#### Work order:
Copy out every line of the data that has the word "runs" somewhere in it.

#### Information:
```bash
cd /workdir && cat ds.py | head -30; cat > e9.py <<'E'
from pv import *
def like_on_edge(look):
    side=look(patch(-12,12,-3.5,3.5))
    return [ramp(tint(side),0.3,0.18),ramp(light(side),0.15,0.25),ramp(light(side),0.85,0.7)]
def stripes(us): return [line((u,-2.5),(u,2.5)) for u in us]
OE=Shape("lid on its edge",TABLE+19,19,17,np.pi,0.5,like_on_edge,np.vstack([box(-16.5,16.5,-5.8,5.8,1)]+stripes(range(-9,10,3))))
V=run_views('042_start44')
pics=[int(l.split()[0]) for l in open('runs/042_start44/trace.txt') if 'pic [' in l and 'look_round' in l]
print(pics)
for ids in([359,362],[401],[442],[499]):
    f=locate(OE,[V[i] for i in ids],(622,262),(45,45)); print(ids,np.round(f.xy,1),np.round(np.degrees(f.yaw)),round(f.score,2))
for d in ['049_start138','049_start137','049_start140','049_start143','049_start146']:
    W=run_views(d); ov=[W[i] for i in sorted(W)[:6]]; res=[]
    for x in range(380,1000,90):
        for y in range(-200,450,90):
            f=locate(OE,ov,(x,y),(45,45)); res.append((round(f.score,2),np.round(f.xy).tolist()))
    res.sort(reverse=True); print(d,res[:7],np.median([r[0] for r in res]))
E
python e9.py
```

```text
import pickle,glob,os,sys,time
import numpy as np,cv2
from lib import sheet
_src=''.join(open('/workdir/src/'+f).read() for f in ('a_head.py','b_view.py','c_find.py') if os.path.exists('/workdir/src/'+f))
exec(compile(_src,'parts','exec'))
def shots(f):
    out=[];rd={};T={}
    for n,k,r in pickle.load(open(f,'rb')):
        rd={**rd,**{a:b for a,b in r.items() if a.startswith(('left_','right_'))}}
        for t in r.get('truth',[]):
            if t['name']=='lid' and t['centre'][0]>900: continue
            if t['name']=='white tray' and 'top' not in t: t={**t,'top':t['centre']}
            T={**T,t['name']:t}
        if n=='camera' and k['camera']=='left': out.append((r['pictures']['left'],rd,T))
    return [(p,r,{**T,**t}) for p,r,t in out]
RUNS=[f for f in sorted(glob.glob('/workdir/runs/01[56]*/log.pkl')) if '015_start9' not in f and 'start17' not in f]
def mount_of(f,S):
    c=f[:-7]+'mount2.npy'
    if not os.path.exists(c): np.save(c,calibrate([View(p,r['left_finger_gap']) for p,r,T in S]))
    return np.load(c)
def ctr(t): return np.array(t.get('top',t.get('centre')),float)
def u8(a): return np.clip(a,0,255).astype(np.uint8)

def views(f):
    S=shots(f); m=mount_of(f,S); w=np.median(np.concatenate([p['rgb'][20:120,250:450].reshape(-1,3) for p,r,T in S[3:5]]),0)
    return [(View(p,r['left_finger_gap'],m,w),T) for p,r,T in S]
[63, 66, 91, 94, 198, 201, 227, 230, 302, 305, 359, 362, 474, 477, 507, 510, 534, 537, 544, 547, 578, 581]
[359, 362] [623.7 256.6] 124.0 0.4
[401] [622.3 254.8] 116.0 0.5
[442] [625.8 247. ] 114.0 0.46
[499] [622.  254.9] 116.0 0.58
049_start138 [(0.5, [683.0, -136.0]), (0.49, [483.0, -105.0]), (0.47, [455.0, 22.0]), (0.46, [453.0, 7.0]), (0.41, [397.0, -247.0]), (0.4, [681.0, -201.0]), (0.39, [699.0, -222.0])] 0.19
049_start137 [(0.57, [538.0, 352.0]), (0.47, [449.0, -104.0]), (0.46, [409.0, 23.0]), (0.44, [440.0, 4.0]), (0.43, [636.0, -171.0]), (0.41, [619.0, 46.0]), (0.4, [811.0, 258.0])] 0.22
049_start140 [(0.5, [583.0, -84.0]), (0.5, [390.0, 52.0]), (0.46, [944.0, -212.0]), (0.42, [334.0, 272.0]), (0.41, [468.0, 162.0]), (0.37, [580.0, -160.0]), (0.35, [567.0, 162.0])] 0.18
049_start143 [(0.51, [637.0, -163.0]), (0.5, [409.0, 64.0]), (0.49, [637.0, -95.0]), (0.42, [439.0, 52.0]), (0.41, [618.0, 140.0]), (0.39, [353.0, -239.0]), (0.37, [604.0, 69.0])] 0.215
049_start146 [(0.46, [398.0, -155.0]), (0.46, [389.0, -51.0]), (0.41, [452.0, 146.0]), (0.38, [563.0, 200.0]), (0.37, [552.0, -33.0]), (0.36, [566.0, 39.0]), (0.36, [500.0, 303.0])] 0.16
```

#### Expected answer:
pics=[int(l.split()[0]) for l in open('runs/042_start44/trace.txt') if 'pic [' in l and 'look_round' in l]
RUNS=[f for f in sorted(glob.glob('/workdir/runs/01[56]*/log.pkl')) if '015_start9' not in f and 'start17' not in f]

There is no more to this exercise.